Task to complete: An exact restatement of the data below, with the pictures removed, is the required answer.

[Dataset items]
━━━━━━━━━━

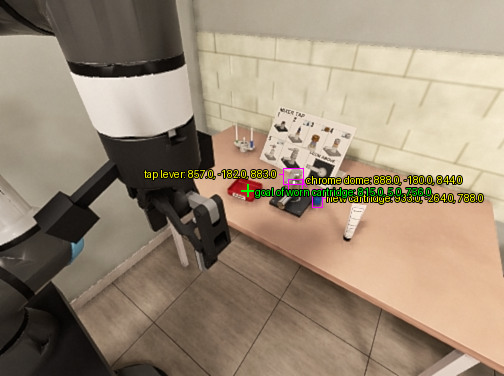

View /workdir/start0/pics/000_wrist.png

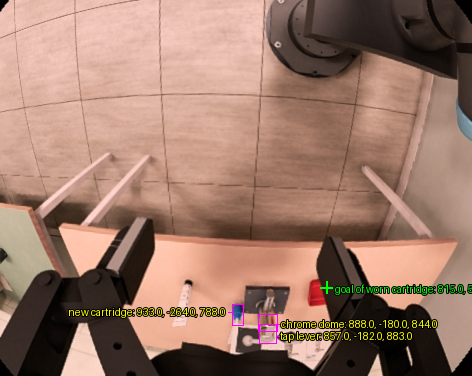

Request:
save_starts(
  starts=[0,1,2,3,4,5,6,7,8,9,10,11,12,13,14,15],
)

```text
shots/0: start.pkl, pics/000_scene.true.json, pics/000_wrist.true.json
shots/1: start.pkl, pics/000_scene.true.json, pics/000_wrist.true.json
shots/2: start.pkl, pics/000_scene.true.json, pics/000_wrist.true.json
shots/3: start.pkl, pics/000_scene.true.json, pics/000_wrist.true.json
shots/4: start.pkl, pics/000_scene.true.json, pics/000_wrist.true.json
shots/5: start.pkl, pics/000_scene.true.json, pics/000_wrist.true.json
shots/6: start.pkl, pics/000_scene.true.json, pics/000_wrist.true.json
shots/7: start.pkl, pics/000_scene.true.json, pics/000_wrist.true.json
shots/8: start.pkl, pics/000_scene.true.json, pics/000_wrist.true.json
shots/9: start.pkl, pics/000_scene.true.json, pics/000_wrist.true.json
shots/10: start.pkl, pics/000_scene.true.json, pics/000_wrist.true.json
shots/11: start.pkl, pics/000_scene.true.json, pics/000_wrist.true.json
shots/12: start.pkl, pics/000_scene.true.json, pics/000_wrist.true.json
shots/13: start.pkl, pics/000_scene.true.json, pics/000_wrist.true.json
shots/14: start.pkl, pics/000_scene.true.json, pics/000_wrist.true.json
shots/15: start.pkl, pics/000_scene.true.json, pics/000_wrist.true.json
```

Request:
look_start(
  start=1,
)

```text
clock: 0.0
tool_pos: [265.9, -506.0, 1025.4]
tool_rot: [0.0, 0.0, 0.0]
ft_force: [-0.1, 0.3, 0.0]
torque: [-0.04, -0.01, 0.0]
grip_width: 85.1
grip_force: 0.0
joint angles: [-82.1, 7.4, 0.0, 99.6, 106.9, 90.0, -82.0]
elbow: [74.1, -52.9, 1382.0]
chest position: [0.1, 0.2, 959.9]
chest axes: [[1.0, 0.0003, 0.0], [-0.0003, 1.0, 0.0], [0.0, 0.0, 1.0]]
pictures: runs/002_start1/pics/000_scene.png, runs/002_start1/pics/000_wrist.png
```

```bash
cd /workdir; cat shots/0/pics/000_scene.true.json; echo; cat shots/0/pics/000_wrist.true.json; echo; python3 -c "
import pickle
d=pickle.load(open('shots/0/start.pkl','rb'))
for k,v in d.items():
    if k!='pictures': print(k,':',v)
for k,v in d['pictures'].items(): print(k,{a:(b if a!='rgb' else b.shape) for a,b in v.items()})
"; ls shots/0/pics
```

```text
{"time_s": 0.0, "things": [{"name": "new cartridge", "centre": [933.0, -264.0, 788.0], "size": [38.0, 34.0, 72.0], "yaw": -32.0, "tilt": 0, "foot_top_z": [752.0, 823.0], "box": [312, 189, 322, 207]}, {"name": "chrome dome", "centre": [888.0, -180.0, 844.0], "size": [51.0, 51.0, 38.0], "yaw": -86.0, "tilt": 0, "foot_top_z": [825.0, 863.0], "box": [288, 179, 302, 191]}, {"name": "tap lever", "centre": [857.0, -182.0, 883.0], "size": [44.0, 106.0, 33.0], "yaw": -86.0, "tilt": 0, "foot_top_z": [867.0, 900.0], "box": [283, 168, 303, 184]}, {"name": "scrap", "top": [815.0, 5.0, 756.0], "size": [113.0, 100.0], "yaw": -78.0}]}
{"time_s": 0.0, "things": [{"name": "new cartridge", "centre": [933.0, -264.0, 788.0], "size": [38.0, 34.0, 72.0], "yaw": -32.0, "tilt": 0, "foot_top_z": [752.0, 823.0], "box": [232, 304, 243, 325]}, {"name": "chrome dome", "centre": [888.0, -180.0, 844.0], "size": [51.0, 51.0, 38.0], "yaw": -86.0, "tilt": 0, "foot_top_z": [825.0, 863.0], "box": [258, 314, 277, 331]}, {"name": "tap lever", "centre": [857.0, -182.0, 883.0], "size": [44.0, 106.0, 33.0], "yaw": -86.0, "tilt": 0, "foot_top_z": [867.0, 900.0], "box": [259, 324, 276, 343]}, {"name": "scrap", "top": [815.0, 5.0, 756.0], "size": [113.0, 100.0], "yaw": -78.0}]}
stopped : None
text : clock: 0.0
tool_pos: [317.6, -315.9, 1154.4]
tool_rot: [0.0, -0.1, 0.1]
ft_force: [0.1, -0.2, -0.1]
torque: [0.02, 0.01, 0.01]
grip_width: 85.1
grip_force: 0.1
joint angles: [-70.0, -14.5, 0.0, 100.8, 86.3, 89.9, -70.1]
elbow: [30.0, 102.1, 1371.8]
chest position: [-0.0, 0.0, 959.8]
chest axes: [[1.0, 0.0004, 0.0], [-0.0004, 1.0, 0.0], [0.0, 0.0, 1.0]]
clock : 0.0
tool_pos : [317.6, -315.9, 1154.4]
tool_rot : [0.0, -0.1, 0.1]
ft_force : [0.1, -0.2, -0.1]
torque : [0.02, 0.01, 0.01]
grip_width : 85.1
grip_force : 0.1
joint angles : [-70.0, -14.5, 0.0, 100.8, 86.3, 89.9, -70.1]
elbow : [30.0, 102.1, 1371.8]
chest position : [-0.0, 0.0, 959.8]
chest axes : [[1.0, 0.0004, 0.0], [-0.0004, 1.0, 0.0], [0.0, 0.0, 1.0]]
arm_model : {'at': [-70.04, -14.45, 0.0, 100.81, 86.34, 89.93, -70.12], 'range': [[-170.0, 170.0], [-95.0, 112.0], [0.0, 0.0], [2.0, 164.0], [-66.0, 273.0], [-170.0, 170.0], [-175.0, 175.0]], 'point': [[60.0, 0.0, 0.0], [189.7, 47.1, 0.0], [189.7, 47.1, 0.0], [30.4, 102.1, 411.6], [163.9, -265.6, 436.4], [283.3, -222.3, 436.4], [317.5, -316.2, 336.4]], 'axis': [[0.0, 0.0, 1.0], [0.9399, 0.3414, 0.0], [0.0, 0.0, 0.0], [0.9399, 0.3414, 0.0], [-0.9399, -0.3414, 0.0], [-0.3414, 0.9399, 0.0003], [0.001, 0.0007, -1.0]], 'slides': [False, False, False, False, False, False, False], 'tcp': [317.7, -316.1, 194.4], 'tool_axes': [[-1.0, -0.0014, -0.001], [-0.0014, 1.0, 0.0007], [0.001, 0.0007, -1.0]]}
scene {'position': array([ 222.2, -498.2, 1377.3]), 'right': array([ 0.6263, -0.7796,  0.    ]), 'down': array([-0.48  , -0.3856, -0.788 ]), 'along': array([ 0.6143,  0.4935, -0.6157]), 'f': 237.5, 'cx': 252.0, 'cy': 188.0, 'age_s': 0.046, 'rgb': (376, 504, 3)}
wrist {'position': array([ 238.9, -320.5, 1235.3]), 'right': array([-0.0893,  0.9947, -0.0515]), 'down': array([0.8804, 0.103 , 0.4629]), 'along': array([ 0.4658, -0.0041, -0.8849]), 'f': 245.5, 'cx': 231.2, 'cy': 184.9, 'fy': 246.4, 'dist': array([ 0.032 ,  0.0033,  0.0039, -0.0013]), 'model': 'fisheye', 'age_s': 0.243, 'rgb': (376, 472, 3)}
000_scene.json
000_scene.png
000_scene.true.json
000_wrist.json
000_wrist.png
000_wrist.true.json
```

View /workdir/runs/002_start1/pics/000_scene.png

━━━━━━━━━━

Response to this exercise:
View /workdir/start0/pics/000_wrist.png


Request:
save_starts(
  starts=[0,1,2,3,4,5,6,7,8,9,10,11,12,13,14,15],
)

```text
shots/0: start.pkl, pics/000_scene.true.json, pics/000_wrist.true.json
shots/1: start.pkl, pics/000_scene.true.json, pics/000_wrist.true.json
shots/2: start.pkl, pics/000_scene.true.json, pics/000_wrist.true.json
shots/3: start.pkl, pics/000_scene.true.json, pics/000_wrist.true.json
shots/4: start.pkl, pics/000_scene.true.json, pics/000_wrist.true.json
shots/5: start.pkl, pics/000_scene.true.json, pics/000_wrist.true.json
shots/6: start.pkl, pics/000_scene.true.json, pics/000_wrist.true.json
shots/7: start.pkl, pics/000_scene.true.json, pics/000_wrist.true.json
shots/8: start.pkl, pics/000_scene.true.json, pics/000_wrist.true.json
shots/9: start.pkl, pics/000_scene.true.json, pics/000_wrist.true.json
shots/10: start.pkl, pics/000_scene.true.json, pics/000_wrist.true.json
shots/11: start.pkl, pics/000_scene.true.json, pics/000_wrist.true.json
shots/12: start.pkl, pics/000_scene.true.json, pics/000_wrist.true.json
shots/13: start.pkl, pics/000_scene.true.json, pics/000_wrist.true.json
shots/14: start.pkl, pics/000_scene.true.json, pics/000_wrist.true.json
shots/15: start.pkl, pics/000_scene.true.json, pics/000_wrist.true.json
```

Request:
look_start(
  start=1,
)

```text
clock: 0.0
tool_pos: [265.9, -506.0, 1025.4]
tool_rot: [0.0, 0.0, 0.0]
ft_force: [-0.1, 0.3, 0.0]
torque: [-0.04, -0.01, 0.0]
grip_width: 85.1
grip_force: 0.0
joint angles: [-82.1, 7.4, 0.0, 99.6, 106.9, 90.0, -82.0]
elbow: [74.1, -52.9, 1382.0]
chest position: [0.1, 0.2, 959.9]
chest axes: [[1.0, 0.0003, 0.0], [-0.0003, 1.0, 0.0], [0.0, 0.0, 1.0]]
pictures: runs/002_start1/pics/000_scene.png, runs/002_start1/pics/000_wrist.png
```

```bash
cd /workdir; cat shots/0/pics/000_scene.true.json; echo; cat shots/0/pics/000_wrist.true.json; echo; python3 -c "
import pickle
d=pickle.load(open('shots/0/start.pkl','rb'))
for k,v in d.items():
    if k!='pictures': print(k,':',v)
for k,v in d['pictures'].items(): print(k,{a:(b if a!='rgb' else b.shape) for a,b in v.items()})
"; ls shots/0/pics
```

```text
{"time_s": 0.0, "things": [{"name": "new cartridge", "centre": [933.0, -264.0, 788.0], "size": [38.0, 34.0, 72.0], "yaw": -32.0, "tilt": 0, "foot_top_z": [752.0, 823.0], "box": [312, 189, 322, 207]}, {"name": "chrome dome", "centre": [888.0, -180.0, 844.0], "size": [51.0, 51.0, 38.0], "yaw": -86.0, "tilt": 0, "foot_top_z": [825.0, 863.0], "box": [288, 179, 302, 191]}, {"name": "tap lever", "centre": [857.0, -182.0, 883.0], "size": [44.0, 106.0, 33.0], "yaw": -86.0, "tilt": 0, "foot_top_z": [867.0, 900.0], "box": [283, 168, 303, 184]}, {"name": "scrap", "top": [815.0, 5.0, 756.0], "size": [113.0, 100.0], "yaw": -78.0}]}
{"time_s": 0.0, "things": [{"name": "new cartridge", "centre": [933.0, -264.0, 788.0], "size": [38.0, 34.0, 72.0], "yaw": -32.0, "tilt": 0, "foot_top_z": [752.0, 823.0], "box": [232, 304, 243, 325]}, {"name": "chrome dome", "centre": [888.0, -180.0, 844.0], "size": [51.0, 51.0, 38.0], "yaw": -86.0, "tilt": 0, "foot_top_z": [825.0, 863.0], "box": [258, 314, 277, 331]}, {"name": "tap lever", "centre": [857.0, -182.0, 883.0], "size": [44.0, 106.0, 33.0], "yaw": -86.0, "tilt": 0, "foot_top_z": [867.0, 900.0], "box": [259, 324, 276, 343]}, {"name": "scrap", "top": [815.0, 5.0, 756.0], "size": [113.0, 100.0], "yaw": -78.0}]}
stopped : None
text : clock: 0.0
tool_pos: [317.6, -315.9, 1154.4]
tool_rot: [0.0, -0.1, 0.1]
ft_force: [0.1, -0.2, -0.1]
torque: [0.02, 0.01, 0.01]
grip_width: 85.1
grip_force: 0.1
joint angles: [-70.0, -14.5, 0.0, 100.8, 86.3, 89.9, -70.1]
elbow: [30.0, 102.1, 1371.8]
chest position: [-0.0, 0.0, 959.8]
chest axes: [[1.0, 0.0004, 0.0], [-0.0004, 1.0, 0.0], [0.0, 0.0, 1.0]]
clock : 0.0
tool_pos : [317.6, -315.9, 1154.4]
tool_rot : [0.0, -0.1, 0.1]
ft_force : [0.1, -0.2, -0.1]
torque : [0.02, 0.01, 0.01]
grip_width : 85.1
grip_force : 0.1
joint angles : [-70.0, -14.5, 0.0, 100.8, 86.3, 89.9, -70.1]
elbow : [30.0, 102.1, 1371.8]
chest position : [-0.0, 0.0, 959.8]
chest axes : [[1.0, 0.0004, 0.0], [-0.0004, 1.0, 0.0], [0.0, 0.0, 1.0]]
arm_model : {'at': [-70.04, -14.45, 0.0, 100.81, 86.34, 89.93, -70.12], 'range': [[-170.0, 170.0], [-95.0, 112.0], [0.0, 0.0], [2.0, 164.0], [-66.0, 273.0], [-170.0, 170.0], [-175.0, 175.0]], 'point': [[60.0, 0.0, 0.0], [189.7, 47.1, 0.0], [189.7, 47.1, 0.0], [30.4, 102.1, 411.6], [163.9, -265.6, 436.4], [283.3, -222.3, 436.4], [317.5, -316.2, 336.4]], 'axis': [[0.0, 0.0, 1.0], [0.9399, 0.3414, 0.0], [0.0, 0.0, 0.0], [0.9399, 0.3414, 0.0], [-0.9399, -0.3414, 0.0], [-0.3414, 0.9399, 0.0003], [0.001, 0.0007, -1.0]], 'slides': [False, False, False, False, False, False, False], 'tcp': [317.7, -316.1, 194.4], 'tool_axes': [[-1.0, -0.0014, -0.001], [-0.0014, 1.0, 0.0007], [0.001, 0.0007, -1.0]]}
scene {'position': array([ 222.2, -498.2, 1377.3]), 'right': array([ 0.6263, -0.7796,  0.    ]), 'down': array([-0.48  , -0.3856, -0.788 ]), 'along': array([ 0.6143,  0.4935, -0.6157]), 'f': 237.5, 'cx': 252.0, 'cy': 188.0, 'age_s': 0.046, 'rgb': (376, 504, 3)}
wrist {'position': array([ 238.9, -320.5, 1235.3]), 'right': array([-0.0893,  0.9947, -0.0515]), 'down': array([0.8804, 0.103 , 0.4629]), 'along': array([ 0.4658, -0.0041, -0.8849]), 'f': 245.5, 'cx': 231.2, 'cy': 184.9, 'fy': 246.4, 'dist': array([ 0.032 ,  0.0033,  0.0039, -0.0013]), 'model': 'fisheye', 'age_s': 0.243, 'rgb': (376, 472, 3)}
000_scene.json
000_scene.png
000_scene.true.json
000_wrist.json
000_wrist.png
000_wrist.true.json
```

View /workdir/runs/002_start1/pics/000_scene.png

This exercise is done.